Eating the Cookies (From Otherwise: New & Selected Poems, 1996 by the estate of Jane Kenyon)

The cousin from Maine, knowing
about her diverticulitis, left out the nuts,
so the cookies weren’t entirely to my taste,
but they were good enough; yes, good enough.

Each time I emptied a drawer or shelf
I permitted myself to eat one.
I cleared the closet of silk caftans
that slipped easily from clattering hangers,
and from the bureau I took her nightgowns
and sweaters, financial documents
neatly cinctured in long gray envelopes,
and the hairnets and peppermints she’d tucked among
Lucite frames abounding with great-grandchildren,
solemn in their Christmas finery.

Finally, the drawers were empty,
the bags full, and the largest cookie,
which I had saved for last, lay
solitary in the tin with a nimbus
Of crumbs around it. There would be no more
parcels from Portland. I took it up
and sniffed it, and before eating it,
pressed it against my forehead, because
it seemed like the next thing to do.


Ironing Grandmother’s Tablecloth (From: Room to Room, 1978)

As a bride, you made it smooth,
pulling the edges straight, the corners square.
For years you went over the same piece
of cloth, the way Grandfather walked to work.

This morning, I move the iron across the damask,
back and forth, up and down. You are ninety-four.
Each day you dress yourself, then go back to bed
and listen to radio sermons, staring at the ceiling.

When I visit, you tell me your troubles:
how my father left poisoned grapefruits on the back
porch at Christmas, how somebody comes at night
to throw stones at the house.

The streets of your brain become smaller,
old houses torn down. Talking to me
is hard work, keeping things straight,
whose child I am, whether I have children.



The Blue Bowl (from: Let Evening Come, 1990)

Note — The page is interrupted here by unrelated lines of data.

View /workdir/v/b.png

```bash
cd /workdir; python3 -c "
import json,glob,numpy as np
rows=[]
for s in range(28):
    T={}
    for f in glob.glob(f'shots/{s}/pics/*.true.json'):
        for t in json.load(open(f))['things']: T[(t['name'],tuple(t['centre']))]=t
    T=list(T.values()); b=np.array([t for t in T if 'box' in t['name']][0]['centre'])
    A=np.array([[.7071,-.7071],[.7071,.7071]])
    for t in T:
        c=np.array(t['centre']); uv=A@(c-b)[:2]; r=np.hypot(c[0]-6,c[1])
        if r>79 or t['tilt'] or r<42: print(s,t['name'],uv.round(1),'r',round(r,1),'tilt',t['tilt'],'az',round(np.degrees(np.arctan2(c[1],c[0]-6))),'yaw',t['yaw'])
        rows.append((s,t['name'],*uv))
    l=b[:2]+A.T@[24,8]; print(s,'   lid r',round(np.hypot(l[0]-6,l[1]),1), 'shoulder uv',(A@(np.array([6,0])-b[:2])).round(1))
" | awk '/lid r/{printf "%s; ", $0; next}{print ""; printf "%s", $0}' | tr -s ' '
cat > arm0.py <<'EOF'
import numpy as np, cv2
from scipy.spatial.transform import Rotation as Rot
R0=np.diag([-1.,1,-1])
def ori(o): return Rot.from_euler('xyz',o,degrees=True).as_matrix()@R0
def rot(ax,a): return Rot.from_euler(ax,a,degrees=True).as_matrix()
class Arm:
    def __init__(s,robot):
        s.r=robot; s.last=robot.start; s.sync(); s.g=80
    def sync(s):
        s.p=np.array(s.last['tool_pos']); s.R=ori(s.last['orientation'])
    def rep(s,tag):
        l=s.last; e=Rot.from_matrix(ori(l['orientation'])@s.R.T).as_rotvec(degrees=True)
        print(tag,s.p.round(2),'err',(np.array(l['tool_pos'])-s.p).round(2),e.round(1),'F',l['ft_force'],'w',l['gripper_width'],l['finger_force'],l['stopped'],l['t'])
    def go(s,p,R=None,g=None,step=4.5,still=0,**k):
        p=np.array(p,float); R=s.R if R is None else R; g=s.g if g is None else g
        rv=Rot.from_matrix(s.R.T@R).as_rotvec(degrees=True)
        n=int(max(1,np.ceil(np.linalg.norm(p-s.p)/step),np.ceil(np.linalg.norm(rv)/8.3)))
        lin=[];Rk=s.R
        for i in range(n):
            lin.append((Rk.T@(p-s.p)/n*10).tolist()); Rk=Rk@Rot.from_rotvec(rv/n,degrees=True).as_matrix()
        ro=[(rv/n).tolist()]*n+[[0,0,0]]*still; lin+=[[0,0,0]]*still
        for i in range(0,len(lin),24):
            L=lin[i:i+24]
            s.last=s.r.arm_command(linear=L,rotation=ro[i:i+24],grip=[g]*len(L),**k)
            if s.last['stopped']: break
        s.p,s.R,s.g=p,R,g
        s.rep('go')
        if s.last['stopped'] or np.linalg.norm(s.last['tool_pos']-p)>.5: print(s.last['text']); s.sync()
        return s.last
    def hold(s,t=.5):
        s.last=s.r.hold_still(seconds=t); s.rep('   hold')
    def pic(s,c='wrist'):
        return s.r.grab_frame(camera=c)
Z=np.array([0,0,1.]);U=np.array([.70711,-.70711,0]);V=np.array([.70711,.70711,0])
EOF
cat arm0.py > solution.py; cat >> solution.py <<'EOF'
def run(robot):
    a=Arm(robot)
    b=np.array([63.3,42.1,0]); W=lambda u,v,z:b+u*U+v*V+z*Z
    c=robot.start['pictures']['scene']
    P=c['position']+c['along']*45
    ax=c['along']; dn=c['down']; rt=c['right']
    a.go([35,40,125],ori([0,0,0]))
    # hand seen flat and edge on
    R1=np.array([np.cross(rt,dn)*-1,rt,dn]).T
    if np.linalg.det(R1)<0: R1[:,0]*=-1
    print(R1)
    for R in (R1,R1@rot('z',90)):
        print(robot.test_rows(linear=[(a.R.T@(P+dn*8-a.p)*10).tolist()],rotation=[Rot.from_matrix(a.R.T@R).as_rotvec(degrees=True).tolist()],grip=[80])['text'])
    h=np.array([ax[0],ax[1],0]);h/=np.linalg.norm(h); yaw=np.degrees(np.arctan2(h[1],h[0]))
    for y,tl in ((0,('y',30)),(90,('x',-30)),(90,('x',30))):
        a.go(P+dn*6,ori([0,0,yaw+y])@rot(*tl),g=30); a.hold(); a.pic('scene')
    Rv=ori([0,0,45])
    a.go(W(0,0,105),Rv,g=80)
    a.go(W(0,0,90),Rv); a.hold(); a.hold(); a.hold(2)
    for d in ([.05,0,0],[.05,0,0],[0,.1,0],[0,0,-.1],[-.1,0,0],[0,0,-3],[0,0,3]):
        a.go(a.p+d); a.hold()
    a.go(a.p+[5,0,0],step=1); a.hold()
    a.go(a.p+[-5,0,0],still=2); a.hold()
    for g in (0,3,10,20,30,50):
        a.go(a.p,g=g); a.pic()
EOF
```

Like primitives we buried the cat
with his bowl. Bare-handed
we scraped sand and gravel
back into the hole.
They fell with a hiss
and thud on his side,
on his long red fur, the white feathers
between his toes, and his
long, not to say aquiline, nose.

We stood and brushed each other off.
There are sorrows keener than these.

Silent the rest of the day, we worked,
ate, stared, and slept. It stormed
all night; now it clears, and a robin
burbles from a dripping bush
like the neighbor who means well
but always says the wrong thing.


Sun and Moon (from: The Boat of Quiet Hours, 1986)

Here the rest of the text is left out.